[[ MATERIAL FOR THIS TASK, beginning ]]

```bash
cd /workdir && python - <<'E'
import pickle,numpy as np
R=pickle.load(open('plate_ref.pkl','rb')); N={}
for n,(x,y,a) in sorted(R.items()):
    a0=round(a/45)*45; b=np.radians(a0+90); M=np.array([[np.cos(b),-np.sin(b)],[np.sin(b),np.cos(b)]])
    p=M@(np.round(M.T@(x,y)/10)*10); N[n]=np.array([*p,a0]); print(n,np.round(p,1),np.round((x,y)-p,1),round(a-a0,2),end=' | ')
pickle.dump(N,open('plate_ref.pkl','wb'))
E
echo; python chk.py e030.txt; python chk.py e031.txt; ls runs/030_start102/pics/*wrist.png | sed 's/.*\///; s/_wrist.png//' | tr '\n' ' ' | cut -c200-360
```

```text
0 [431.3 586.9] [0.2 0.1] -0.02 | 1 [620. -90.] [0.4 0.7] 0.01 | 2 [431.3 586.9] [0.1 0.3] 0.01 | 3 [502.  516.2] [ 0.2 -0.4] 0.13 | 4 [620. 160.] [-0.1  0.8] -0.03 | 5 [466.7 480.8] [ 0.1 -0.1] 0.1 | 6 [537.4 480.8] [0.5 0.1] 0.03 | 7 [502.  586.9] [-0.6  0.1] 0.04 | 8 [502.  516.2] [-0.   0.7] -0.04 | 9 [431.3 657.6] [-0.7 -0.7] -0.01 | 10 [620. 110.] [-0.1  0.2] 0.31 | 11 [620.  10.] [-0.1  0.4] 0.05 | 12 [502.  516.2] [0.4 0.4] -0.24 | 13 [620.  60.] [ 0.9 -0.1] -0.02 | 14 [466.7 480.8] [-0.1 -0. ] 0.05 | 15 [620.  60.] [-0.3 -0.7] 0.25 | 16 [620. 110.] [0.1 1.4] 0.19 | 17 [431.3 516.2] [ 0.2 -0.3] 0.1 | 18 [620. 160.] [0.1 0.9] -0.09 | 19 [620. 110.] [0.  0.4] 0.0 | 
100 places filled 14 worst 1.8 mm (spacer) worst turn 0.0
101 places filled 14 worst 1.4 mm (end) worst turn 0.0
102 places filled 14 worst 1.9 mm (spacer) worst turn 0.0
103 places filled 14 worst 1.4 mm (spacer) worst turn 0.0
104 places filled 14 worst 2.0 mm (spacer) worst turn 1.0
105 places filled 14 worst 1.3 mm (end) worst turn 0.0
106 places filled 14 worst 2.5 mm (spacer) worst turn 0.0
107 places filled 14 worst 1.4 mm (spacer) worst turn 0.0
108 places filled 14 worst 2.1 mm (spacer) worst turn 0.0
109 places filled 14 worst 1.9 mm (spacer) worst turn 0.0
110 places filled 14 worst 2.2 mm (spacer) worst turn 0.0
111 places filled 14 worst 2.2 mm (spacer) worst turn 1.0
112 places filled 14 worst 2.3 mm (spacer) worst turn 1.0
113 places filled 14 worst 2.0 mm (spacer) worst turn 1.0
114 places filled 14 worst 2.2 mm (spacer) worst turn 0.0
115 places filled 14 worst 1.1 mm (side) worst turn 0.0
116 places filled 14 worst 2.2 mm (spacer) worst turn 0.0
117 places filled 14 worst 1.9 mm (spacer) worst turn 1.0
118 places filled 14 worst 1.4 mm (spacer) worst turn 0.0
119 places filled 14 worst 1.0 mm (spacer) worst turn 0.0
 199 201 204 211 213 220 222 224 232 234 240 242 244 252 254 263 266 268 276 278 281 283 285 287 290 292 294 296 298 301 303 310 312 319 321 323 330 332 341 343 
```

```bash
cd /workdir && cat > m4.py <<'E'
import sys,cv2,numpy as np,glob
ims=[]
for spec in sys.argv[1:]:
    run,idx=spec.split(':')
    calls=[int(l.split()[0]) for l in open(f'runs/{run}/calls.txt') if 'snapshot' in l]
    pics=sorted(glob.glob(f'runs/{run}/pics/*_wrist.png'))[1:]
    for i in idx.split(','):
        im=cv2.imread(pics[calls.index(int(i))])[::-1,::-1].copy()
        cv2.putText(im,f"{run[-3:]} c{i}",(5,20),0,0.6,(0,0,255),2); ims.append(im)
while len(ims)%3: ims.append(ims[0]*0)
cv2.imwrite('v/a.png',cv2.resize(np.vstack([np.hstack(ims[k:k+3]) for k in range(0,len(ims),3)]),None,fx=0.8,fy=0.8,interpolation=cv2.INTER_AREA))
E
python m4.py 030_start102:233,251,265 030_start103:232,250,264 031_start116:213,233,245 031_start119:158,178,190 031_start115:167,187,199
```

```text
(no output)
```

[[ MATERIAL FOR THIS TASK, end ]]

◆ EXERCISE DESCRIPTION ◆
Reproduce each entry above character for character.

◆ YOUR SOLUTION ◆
```bash
cd /workdir && python - <<'E'
import pickle,numpy as np
R=pickle.load(open('plate_ref.pkl','rb')); N={}
for n,(x,y,a) in sorted(R.items()):
    a0=round(a/45)*45; b=np.radians(a0+90); M=np.array([[np.cos(b),-np.sin(b)],[np.sin(b),np.cos(b)]])
    p=M@(np.round(M.T@(x,y)/10)*10); N[n]=np.array([*p,a0]); print(n,np.round(p,1),np.round((x,y)-p,1),round(a-a0,2),end=' | ')
pickle.dump(N,open('plate_ref.pkl','wb'))
E
echo; python chk.py e030.txt; python chk.py e031.txt; ls runs/030_start102/pics/*wrist.png | sed 's/.*\///; s/_wrist.png//' | tr '\n' ' ' | cut -c200-360
```

```text
0 [431.3 586.9] [0.2 0.1] -0.02 | 1 [620. -90.] [0.4 0.7] 0.01 | 2 [431.3 586.9] [0.1 0.3] 0.01 | 3 [502.  516.2] [ 0.2 -0.4] 0.13 | 4 [620. 160.] [-0.1  0.8] -0.03 | 5 [466.7 480.8] [ 0.1 -0.1] 0.1 | 6 [537.4 480.8] [0.5 0.1] 0.03 | 7 [502.  586.9] [-0.6  0.1] 0.04 | 8 [502.  516.2] [-0.   0.7] -0.04 | 9 [431.3 657.6] [-0.7 -0.7] -0.01 | 10 [620. 110.] [-0.1  0.2] 0.31 | 11 [620.  10.] [-0.1  0.4] 0.05 | 12 [502.  516.2] [0.4 0.4] -0.24 | 13 [620.  60.] [ 0.9 -0.1] -0.02 | 14 [466.7 480.8] [-0.1 -0. ] 0.05 | 15 [620.  60.] [-0.3 -0.7] 0.25 | 16 [620. 110.] [0.1 1.4] 0.19 | 17 [431.3 516.2] [ 0.2 -0.3] 0.1 | 18 [620. 160.] [0.1 0.9] -0.09 | 19 [620. 110.] [0.  0.4] 0.0 | 
100 places filled 14 worst 1.8 mm (spacer) worst turn 0.0
101 places filled 14 worst 1.4 mm (end) worst turn 0.0
102 places filled 14 worst 1.9 mm (spacer) worst turn 0.0
103 places filled 14 worst 1.4 mm (spacer) worst turn 0.0
104 places filled 14 worst 2.0 mm (spacer) worst turn 1.0
105 places filled 14 worst 1.3 mm (end) worst turn 0.0
106 places filled 14 worst 2.5 mm (spacer) worst turn 0.0
107 places filled 14 worst 1.4 mm (spacer) worst turn 0.0
108 places filled 14 worst 2.1 mm (spacer) worst turn 0.0
109 places filled 14 worst 1.9 mm (spacer) worst turn 0.0
110 places filled 14 worst 2.2 mm (spacer) worst turn 0.0
111 places filled 14 worst 2.2 mm (spacer) worst turn 1.0
112 places filled 14 worst 2.3 mm (spacer) worst turn 1.0
113 places filled 14 worst 2.0 mm (spacer) worst turn 1.0
114 places filled 14 worst 2.2 mm (spacer) worst turn 0.0
115 places filled 14 worst 1.1 mm (side) worst turn 0.0
116 places filled 14 worst 2.2 mm (spacer) worst turn 0.0
117 places filled 14 worst 1.9 mm (spacer) worst turn 1.0
118 places filled 14 worst 1.4 mm (spacer) worst turn 0.0
119 places filled 14 worst 1.0 mm (spacer) worst turn 0.0
 199 201 204 211 213 220 222 224 232 234 240 242 244 252 254 263 266 268 276 278 281 283 285 287 290 292 294 296 298 301 303 310 312 319 321 323 330 332 341 343 
```

```bash
cd /workdir && cat > m4.py <<'E'
import sys,cv2,numpy as np,glob
ims=[]
for spec in sys.argv[1:]:
    run,idx=spec.split(':')
    calls=[int(l.split()[0]) for l in open(f'runs/{run}/calls.txt') if 'snapshot' in l]
    pics=sorted(glob.glob(f'runs/{run}/pics/*_wrist.png'))[1:]
    for i in idx.split(','):
        im=cv2.imread(pics[calls.index(int(i))])[::-1,::-1].copy()
        cv2.putText(im,f"{run[-3:]} c{i}",(5,20),0,0.6,(0,0,255),2); ims.append(im)
while len(ims)%3: ims.append(ims[0]*0)
cv2.imwrite('v/a.png',cv2.resize(np.vstack([np.hstack(ims[k:k+3]) for k in range(0,len(ims),3)]),None,fx=0.8,fy=0.8,interpolation=cv2.INTER_AREA))
E
python m4.py 030_start102:233,251,265 030_start103:232,250,264 031_start116:213,233,245 031_start119:158,178,190 031_start115:167,187,199
```

```text
(no output)
```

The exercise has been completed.